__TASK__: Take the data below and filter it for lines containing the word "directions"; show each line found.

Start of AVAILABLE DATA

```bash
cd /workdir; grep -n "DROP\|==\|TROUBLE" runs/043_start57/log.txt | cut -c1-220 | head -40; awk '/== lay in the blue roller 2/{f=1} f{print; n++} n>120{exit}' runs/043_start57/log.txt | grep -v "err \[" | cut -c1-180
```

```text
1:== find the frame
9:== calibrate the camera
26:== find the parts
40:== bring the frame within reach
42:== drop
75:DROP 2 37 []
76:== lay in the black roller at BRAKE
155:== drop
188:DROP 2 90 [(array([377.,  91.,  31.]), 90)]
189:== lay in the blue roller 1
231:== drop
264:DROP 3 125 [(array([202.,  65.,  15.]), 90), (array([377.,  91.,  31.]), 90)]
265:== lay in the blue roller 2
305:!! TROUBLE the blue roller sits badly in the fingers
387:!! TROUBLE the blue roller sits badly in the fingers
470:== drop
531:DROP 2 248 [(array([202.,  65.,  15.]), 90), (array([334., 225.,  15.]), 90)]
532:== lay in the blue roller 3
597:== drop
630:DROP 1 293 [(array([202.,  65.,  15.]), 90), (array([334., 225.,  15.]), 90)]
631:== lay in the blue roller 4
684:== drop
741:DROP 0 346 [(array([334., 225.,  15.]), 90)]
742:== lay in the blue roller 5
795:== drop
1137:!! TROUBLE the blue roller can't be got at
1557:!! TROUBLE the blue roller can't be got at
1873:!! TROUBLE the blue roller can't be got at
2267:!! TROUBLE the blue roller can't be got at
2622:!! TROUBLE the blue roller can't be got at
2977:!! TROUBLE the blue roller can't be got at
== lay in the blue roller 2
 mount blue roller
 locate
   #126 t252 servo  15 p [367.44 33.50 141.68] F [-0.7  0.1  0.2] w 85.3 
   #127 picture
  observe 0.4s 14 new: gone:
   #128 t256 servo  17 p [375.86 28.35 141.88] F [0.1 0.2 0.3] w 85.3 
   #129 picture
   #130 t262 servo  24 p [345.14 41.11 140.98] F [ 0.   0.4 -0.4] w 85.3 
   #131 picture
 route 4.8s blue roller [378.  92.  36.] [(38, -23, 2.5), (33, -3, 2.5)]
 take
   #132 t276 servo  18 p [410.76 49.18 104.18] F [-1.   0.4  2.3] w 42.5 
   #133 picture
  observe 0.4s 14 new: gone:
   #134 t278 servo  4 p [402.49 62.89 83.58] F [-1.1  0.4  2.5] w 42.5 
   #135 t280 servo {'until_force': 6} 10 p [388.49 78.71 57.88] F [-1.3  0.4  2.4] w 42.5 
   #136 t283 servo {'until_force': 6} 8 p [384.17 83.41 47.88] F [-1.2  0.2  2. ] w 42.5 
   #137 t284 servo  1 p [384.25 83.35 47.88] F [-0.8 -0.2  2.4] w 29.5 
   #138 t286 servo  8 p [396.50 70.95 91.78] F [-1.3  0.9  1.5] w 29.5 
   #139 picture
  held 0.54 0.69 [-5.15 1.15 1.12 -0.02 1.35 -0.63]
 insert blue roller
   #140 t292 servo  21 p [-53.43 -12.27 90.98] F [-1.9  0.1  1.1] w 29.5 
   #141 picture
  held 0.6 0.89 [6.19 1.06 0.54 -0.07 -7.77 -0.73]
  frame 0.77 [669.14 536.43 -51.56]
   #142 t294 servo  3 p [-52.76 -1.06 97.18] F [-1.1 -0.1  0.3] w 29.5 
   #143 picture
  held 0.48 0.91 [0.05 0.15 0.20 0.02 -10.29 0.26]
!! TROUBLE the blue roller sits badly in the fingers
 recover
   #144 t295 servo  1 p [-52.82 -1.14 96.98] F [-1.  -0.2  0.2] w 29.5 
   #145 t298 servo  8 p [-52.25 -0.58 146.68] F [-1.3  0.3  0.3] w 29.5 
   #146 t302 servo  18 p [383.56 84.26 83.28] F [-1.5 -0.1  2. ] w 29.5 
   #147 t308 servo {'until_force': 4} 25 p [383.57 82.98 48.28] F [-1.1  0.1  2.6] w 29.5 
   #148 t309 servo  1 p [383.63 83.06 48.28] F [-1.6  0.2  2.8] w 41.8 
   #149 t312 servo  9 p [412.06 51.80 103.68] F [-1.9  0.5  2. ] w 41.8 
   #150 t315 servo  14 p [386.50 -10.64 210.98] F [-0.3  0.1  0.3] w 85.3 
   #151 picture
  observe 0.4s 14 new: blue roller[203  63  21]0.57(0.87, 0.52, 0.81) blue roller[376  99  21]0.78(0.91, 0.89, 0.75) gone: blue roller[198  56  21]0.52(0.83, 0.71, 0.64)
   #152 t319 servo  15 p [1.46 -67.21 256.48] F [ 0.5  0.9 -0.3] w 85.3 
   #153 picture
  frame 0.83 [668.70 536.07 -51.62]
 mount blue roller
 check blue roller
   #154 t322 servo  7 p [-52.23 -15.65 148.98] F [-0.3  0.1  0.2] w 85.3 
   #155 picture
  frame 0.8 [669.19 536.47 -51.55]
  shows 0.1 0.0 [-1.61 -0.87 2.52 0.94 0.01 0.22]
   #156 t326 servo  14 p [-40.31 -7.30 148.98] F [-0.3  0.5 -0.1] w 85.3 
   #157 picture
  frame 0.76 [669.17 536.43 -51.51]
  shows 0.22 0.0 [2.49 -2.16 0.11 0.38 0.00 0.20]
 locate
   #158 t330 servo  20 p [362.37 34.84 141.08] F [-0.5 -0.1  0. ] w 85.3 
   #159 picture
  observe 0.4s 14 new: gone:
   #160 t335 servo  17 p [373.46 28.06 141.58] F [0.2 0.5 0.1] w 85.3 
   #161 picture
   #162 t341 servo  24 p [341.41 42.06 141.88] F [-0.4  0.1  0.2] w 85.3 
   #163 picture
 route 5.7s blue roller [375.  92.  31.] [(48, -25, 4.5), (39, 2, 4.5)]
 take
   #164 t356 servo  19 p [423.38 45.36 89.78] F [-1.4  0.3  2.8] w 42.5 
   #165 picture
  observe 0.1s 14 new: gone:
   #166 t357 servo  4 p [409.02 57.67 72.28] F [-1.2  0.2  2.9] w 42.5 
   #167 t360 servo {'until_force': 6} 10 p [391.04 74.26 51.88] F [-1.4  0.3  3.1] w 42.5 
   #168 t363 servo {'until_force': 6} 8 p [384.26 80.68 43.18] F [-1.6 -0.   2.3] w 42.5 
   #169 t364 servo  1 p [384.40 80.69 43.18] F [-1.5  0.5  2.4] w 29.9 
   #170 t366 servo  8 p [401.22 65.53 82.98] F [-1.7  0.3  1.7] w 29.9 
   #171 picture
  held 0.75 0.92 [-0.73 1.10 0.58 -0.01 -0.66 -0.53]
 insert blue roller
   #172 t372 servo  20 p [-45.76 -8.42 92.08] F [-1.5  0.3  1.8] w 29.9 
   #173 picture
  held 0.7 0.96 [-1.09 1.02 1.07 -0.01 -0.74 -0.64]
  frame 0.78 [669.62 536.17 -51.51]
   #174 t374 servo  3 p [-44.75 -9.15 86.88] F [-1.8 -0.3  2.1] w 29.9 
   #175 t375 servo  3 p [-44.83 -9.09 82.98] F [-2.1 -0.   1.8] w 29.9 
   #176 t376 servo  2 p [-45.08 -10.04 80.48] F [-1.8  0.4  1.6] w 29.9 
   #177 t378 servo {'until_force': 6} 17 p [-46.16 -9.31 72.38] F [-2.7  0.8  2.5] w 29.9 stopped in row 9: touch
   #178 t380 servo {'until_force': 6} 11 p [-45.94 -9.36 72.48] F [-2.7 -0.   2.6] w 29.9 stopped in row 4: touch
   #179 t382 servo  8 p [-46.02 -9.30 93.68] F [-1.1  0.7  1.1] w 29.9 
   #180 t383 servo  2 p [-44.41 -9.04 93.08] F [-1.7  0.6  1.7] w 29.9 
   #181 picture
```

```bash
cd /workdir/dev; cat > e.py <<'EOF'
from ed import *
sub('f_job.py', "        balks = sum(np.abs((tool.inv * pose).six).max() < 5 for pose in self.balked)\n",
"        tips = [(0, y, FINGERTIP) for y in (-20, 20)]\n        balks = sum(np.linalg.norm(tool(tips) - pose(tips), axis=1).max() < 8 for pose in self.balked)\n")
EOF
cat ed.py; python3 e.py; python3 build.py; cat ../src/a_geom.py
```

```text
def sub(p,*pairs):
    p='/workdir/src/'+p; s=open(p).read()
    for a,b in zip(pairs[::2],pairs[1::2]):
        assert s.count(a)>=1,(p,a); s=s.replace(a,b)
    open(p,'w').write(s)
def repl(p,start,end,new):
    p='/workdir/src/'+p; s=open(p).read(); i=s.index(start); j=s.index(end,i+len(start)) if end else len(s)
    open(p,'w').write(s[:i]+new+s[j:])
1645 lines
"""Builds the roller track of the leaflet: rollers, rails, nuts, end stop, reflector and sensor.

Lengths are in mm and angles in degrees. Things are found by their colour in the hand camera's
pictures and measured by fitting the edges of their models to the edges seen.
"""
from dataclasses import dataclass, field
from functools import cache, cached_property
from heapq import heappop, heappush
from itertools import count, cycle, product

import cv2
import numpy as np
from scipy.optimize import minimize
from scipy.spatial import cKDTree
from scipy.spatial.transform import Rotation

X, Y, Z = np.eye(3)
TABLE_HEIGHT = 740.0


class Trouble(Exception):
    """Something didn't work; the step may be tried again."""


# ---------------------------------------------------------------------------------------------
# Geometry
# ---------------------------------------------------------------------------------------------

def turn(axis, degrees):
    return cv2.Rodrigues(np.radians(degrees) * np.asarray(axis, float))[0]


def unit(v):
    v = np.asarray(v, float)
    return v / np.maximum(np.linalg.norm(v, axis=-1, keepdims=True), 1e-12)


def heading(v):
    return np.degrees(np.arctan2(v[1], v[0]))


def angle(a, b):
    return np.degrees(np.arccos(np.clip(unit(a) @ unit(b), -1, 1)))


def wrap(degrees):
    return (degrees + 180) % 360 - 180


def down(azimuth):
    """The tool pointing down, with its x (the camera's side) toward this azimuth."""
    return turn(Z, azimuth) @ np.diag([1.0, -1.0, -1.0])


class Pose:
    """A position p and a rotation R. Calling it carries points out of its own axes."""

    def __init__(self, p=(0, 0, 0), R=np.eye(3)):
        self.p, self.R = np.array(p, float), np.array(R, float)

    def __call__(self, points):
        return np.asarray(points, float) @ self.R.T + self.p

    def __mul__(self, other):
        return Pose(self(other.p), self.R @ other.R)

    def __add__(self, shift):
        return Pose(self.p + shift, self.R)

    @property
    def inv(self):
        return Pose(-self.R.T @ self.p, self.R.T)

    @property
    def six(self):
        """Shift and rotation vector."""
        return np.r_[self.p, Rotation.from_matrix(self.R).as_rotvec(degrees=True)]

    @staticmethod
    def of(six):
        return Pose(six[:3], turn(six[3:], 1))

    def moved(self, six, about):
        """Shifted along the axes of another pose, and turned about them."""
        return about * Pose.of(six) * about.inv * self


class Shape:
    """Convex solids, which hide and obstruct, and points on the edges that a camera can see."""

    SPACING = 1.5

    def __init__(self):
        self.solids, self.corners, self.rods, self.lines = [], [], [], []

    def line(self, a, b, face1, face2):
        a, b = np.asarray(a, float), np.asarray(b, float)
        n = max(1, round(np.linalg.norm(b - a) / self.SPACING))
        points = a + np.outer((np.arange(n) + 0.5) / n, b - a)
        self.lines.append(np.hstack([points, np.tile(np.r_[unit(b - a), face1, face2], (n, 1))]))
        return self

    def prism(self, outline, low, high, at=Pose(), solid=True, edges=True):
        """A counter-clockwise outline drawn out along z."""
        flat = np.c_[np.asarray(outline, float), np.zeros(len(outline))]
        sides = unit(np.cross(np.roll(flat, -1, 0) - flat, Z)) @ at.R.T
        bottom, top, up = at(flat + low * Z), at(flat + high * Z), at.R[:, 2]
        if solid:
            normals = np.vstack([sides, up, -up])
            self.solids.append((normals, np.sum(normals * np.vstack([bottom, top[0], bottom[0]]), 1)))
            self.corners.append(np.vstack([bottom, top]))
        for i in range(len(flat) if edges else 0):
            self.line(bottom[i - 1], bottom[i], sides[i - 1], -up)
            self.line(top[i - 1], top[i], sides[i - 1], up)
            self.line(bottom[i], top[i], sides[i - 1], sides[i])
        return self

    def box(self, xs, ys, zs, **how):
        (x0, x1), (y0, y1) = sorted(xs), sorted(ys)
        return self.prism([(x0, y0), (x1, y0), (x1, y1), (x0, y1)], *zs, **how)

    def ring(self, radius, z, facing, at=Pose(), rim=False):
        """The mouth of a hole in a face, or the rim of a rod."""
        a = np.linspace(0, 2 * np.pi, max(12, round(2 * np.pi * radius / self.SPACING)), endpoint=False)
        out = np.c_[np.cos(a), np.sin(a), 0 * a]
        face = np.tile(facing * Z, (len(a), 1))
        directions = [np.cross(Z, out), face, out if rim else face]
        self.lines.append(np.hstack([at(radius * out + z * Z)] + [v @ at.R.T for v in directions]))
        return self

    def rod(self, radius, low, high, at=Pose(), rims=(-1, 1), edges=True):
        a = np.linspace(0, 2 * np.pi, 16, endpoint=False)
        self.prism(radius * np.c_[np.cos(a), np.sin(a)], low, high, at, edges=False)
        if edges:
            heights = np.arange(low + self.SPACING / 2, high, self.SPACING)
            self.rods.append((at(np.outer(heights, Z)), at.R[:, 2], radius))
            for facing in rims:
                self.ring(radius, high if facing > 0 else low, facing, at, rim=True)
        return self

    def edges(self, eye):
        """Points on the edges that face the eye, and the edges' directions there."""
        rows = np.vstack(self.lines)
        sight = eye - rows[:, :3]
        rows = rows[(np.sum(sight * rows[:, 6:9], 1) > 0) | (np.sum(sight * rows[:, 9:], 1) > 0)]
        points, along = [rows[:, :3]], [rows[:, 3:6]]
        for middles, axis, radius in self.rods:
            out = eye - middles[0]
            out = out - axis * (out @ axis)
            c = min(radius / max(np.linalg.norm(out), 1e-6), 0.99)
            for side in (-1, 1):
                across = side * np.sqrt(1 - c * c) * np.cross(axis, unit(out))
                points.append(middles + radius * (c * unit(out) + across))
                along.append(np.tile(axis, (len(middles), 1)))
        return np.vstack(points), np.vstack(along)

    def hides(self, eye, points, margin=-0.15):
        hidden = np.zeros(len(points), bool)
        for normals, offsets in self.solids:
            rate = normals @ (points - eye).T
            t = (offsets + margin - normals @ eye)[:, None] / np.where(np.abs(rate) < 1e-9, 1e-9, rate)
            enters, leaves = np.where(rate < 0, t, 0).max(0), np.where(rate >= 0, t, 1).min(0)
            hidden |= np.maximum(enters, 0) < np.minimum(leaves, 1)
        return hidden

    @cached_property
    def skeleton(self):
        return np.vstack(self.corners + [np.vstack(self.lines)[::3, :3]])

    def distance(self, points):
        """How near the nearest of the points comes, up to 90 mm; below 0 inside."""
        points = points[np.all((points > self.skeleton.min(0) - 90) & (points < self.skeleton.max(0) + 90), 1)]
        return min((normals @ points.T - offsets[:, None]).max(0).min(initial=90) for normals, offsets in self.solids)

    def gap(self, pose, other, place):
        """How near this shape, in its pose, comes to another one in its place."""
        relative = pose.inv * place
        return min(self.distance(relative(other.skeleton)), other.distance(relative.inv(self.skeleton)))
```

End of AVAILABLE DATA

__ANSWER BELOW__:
        directions = [np.cross(Z, out), face, out if rim else face]
        self.lines.append(np.hstack([at(radius * out + z * Z)] + [v @ at.R.T for v in directions]))
        """Points on the edges that face the eye, and the edges' directions there."""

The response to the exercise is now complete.